We did this open-label, phase 3 study (SWOG S0819) at 277 sites in the USA and Mexico. We randomly assigned (1:1) eligible patients with treatment-naive stage IV NSCLC to receive paclitaxel (200 mg/m2; every 21 days) plus carboplatin (area under the curve of 6 by modified Calvert formula; every 21 days) or carboplatin plus paclitaxel and bevacizumab (15 mg/kg; every 21 days), either with cetuximab (250 mg/m2 weekly after loading dose; cetuximab group) or without (control group), stratified by bevacizumab treatment, smoking status, and M-substage using a dynamic-balancing algorithm. Co-primary endpoints were progression-free survival in patients with EGFR FISH-positive cancer and overall survival in the entire study population. We analysed clinical outcomes with the intention-to-treat principle and analysis of safety outcomes included patients who received at least one dose of study drug. This study is registered with ClinicalTrials.gov (number NCT00946712).

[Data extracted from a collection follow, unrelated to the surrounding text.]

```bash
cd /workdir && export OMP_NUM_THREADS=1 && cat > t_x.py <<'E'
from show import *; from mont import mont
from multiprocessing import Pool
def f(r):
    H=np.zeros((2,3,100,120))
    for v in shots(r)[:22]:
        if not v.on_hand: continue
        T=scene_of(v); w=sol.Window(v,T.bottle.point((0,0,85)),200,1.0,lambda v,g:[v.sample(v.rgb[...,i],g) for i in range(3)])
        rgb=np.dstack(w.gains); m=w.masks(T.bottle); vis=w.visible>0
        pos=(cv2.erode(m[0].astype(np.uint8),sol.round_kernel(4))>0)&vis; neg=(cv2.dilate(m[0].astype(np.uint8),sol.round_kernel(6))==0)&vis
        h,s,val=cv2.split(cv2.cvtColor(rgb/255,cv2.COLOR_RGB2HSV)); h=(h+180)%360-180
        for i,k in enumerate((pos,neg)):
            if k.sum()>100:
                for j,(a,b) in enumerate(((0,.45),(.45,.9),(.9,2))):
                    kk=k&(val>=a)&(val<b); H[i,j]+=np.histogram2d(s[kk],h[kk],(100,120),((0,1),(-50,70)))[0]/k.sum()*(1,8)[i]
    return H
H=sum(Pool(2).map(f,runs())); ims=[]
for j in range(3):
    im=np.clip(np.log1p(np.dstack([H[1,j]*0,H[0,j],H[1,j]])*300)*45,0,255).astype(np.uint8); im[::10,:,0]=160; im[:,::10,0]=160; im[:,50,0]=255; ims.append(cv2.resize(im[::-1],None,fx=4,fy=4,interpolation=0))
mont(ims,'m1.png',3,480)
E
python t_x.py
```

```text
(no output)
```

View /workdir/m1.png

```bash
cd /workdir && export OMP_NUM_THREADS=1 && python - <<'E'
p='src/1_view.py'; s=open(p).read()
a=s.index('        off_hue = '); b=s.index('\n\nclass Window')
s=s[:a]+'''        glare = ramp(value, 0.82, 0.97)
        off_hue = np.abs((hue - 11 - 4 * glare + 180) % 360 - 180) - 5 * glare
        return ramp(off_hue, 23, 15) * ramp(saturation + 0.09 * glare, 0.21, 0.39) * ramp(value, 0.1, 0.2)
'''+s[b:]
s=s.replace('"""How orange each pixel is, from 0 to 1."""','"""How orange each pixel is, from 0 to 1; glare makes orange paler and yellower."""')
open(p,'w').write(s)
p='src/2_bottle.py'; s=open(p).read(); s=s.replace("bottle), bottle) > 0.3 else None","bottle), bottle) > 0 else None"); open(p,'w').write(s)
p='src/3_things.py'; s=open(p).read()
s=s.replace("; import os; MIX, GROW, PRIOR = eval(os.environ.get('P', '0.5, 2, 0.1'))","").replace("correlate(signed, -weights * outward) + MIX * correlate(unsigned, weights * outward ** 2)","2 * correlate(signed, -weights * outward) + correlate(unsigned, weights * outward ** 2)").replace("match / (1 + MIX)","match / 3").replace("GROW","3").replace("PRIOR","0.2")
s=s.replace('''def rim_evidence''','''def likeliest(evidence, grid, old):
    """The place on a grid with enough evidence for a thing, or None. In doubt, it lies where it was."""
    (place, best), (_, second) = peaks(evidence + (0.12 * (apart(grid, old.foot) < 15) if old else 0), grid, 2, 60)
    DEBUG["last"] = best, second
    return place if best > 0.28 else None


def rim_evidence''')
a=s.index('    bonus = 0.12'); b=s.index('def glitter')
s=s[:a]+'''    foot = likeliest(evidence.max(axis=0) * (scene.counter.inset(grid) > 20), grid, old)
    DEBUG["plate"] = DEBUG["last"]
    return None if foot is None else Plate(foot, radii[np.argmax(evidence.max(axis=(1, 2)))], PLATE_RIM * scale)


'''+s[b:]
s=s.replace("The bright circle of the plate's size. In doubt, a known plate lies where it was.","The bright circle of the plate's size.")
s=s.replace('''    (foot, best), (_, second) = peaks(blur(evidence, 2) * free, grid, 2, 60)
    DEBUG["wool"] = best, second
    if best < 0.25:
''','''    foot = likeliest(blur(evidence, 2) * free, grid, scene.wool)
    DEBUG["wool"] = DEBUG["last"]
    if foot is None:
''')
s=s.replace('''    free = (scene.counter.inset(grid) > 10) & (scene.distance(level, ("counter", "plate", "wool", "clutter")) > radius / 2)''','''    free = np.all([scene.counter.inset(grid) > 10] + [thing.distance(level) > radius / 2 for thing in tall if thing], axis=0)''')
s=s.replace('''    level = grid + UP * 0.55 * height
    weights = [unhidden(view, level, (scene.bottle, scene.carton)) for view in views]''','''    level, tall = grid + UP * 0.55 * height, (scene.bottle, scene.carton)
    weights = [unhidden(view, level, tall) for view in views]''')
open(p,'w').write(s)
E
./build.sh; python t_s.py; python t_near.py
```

Between Aug 13, 2009, and May 30, 2014, we randomly assigned 1313 patients to the control group (n=657; 277 with bevacizumab and 380 without bevacizumab in the intention-to-treat population) or the cetuximab group (n=656; 283 with bevacizumab and 373 without bevacizumab in the intention-to-treat population). EGFR FISH was assessable in 976 patients and 400 patients (41%) were EGFR FISH-positive. The median follow-up for patients last known to be alive was 35·2 months (IQR 22·9-39·9). After 194 progression-free survival events in the cetuximab group and 198 in the control group in the EGFR FISH-positive subpopulation, progression-free survival did not differ between treatment groups (hazard ratio [HR] 0·92, 95% CI 0·75-1·12; p=0·40; median 5·4 months [95% CI 4·5-5·7] vs 4·8 months [3·9-5·5]). After 570 deaths in the cetuximab group and 593 in the control group, overall survival did not differ between the treatment groups in the entire study population (HR 0·93, 95% CI 0·83-1·04; p=0·22; median 10·9 months [95% CI 9·5-12·0] vs 9·2 months [8·7-10·3]). In the prespecified analysis of EGFR FISH-positive subpopulation with squamous cell histology, overall survival was significantly longer in the cetuximab group than in the control group (HR 0·58, 95% CI 0·36-0·86; p=0·0071), although progression-free survival did not differ between treatment groups in this subgroup (0·68, 0·46-1·01; p=0·055). Overall survival and progression-free survival did not differ among patients who were EGFR FISH non-positive with squamous cell histology (HR 1·04, 95% CI 0·78-1·40; p=0·77; and 1·02, 0·77-1·36; p=0·88 respectively) or patients with non-squamous histology regardless of EGFR FISH status (for EGFR FISH-positive 0·88, 0·68-1·14; p=0·34; and 0·99, 0·78-1·27; p=0·96; respectively; and for EGFR FISH non-positive 1·00, 0·85-1·17; p=0·97; and 1·03, 0·88-1·20; p=0·69; respectively). The most common grade 3-4 adverse events were decreased neutrophil count (210 [37%] in the cetuximab group vs 158 [25%] in the control group), decreased leucocyte count (103 [16%] vs 74 [20%]), fatigue (81 [13%] vs 74 [20%]), and acne or rash (52 [8%] vs one [<1%]). 59 (9%) patients in the cetuximab group and 31 (5%) patients in the control group had severe adverse events. Deaths related to treatment occurred in 32 (6%) patients in the cetuximab group and 13 (2%) patients in the control group.

Although this study did not meet its primary endpoints, prespecified subgroup analyses of patients with EGFR FISH-positive squamous-cell carcinoma cancers are encouraging and support continued evaluation of anti-EGFR antibodies in this subpopulation.

National Cancer Institute and Eli Lilly and Company.